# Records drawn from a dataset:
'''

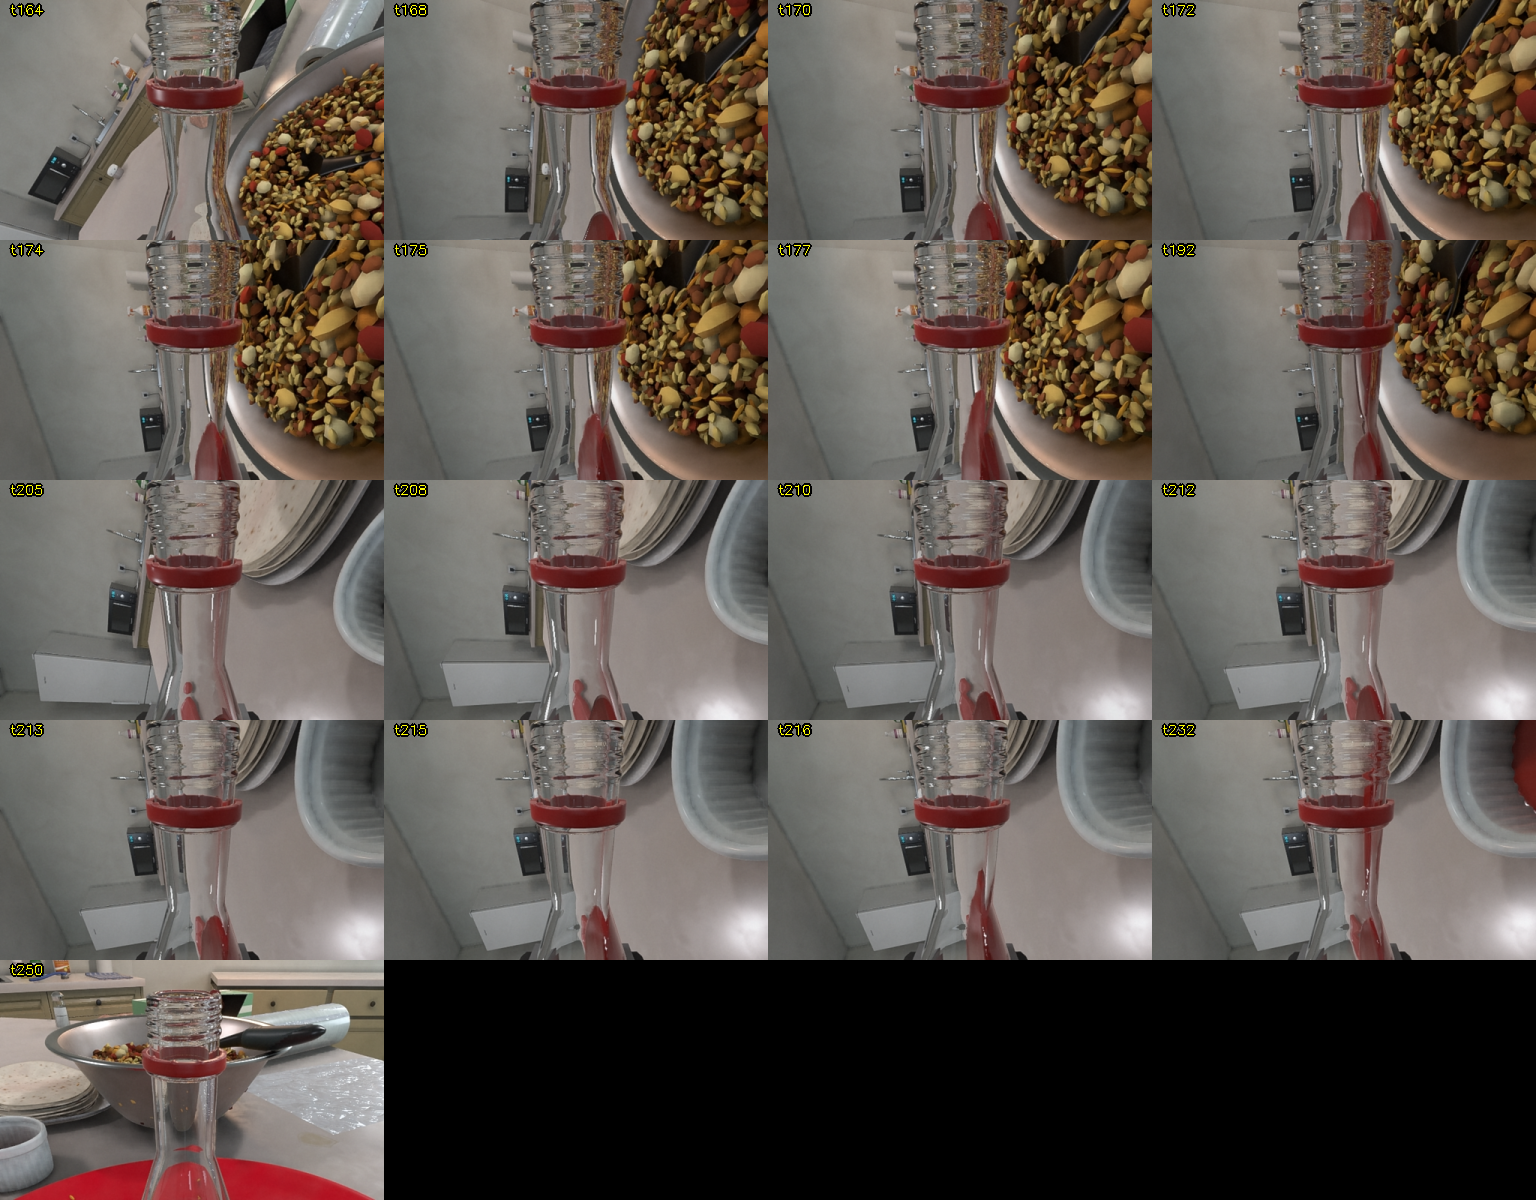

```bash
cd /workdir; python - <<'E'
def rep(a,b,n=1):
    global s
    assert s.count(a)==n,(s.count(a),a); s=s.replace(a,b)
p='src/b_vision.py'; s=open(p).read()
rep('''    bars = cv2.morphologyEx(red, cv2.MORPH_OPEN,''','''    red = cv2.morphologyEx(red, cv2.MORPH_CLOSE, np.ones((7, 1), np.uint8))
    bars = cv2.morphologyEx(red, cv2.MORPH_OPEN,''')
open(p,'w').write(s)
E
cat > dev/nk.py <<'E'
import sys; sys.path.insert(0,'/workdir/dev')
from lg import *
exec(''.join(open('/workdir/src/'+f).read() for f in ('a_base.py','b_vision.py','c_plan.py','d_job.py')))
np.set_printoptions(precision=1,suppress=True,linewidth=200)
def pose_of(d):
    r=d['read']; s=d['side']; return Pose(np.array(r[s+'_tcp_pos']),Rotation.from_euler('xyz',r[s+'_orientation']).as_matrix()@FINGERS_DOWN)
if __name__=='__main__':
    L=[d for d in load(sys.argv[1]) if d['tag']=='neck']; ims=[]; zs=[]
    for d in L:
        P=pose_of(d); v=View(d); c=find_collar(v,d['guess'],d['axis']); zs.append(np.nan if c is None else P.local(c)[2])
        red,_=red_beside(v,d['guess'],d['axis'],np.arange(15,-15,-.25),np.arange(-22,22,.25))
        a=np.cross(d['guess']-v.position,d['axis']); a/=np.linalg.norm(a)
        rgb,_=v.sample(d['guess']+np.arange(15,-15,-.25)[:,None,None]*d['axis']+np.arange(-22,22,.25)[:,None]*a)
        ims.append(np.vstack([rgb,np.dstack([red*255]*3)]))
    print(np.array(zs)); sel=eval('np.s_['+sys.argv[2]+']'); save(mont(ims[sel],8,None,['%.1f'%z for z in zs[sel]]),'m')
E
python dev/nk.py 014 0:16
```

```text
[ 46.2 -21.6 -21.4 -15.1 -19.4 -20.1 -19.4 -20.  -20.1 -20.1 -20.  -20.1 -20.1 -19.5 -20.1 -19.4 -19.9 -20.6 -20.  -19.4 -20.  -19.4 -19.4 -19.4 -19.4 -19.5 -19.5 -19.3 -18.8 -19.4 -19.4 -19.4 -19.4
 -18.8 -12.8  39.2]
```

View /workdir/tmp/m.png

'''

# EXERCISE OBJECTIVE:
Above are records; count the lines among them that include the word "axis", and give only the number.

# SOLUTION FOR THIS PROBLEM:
4